Volvarina taina

Scientific classification
- Kingdom: Animalia
- Phylum: Mollusca
- Class: Gastropoda
- Subclass: Caenogastropoda
- Order: Neogastropoda
- Family: Marginellidae
- Genus: Volvarina
- Species: V. taina
- Binomial name: Volvarina taina Espinosa & Ortea, 2013

= Volvarina taina =

- Authority: Espinosa & Ortea, 2013

Species of gastropod

Volvarina taina is a species of sea snail, a marine gastropod mollusk in the family Marginellidae, the margin snails.

== Etymology ==
The name taina is in reference to the Taíno people, an Indigenous culture of the Caribbean region.

== Discovery ==
V. taina was first identified in a 2013 article by Espinosa and Ortea. Several other previously unknown species from the Marginellidae family were discovered and recorded during the same undertaking. The original specimen was found near Guantanamo, Cuba.

==Description==
The length of the shell is 8.3 mm, and its diameter is 3.3 mm.

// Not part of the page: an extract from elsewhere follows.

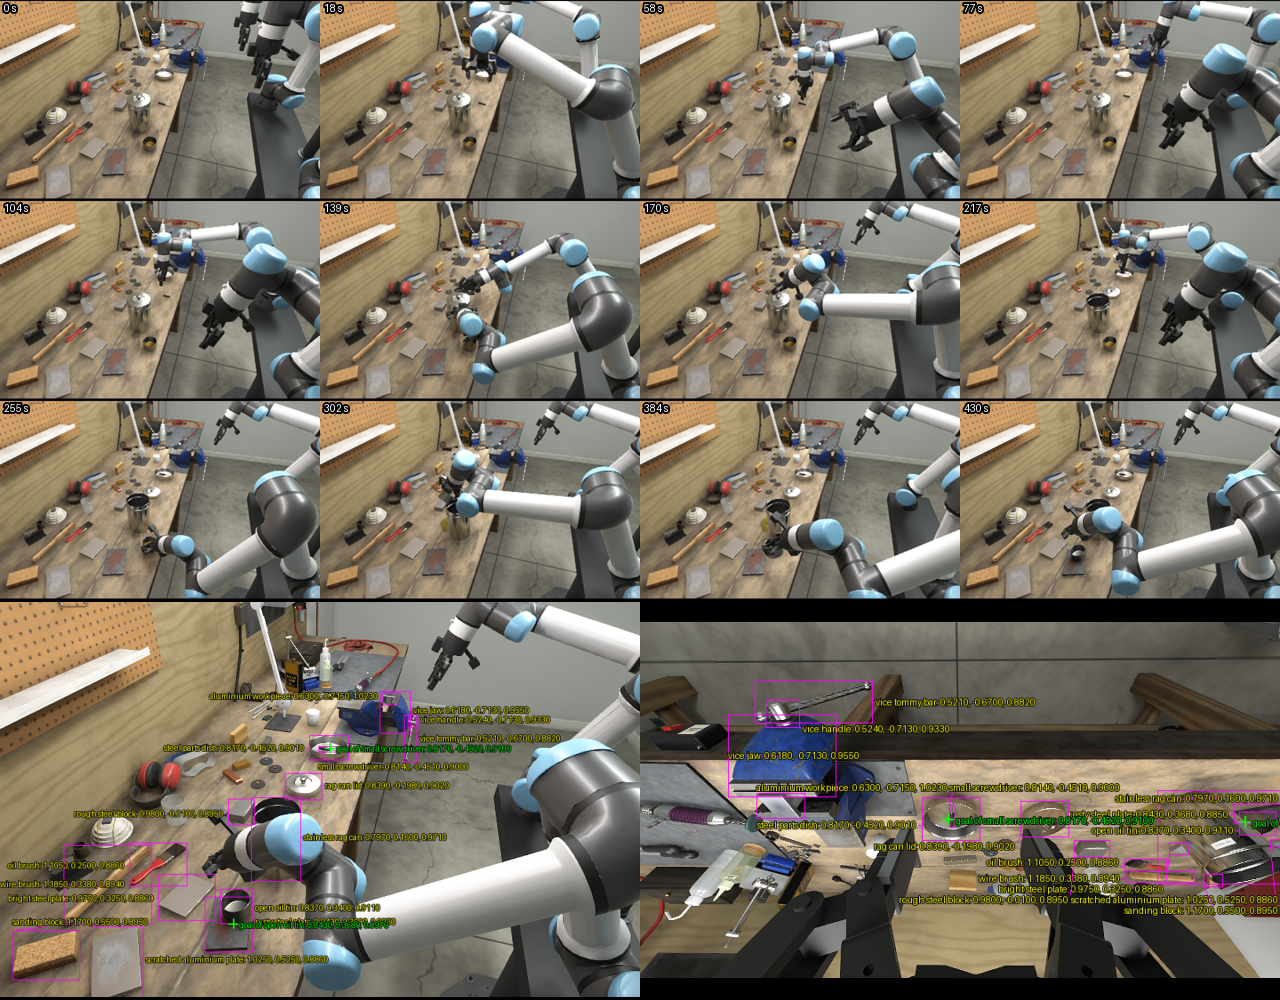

The sea snail's shell was described as smooth and shiny, and of a medium size for its family, although its coil is relatively wide. It has an extended and broad spire of its shell, and two strong folds that merge into a columella at the anterior end of the shell.
==Distribution==
This marine species occurs off Cuba in the Caribbean Sea.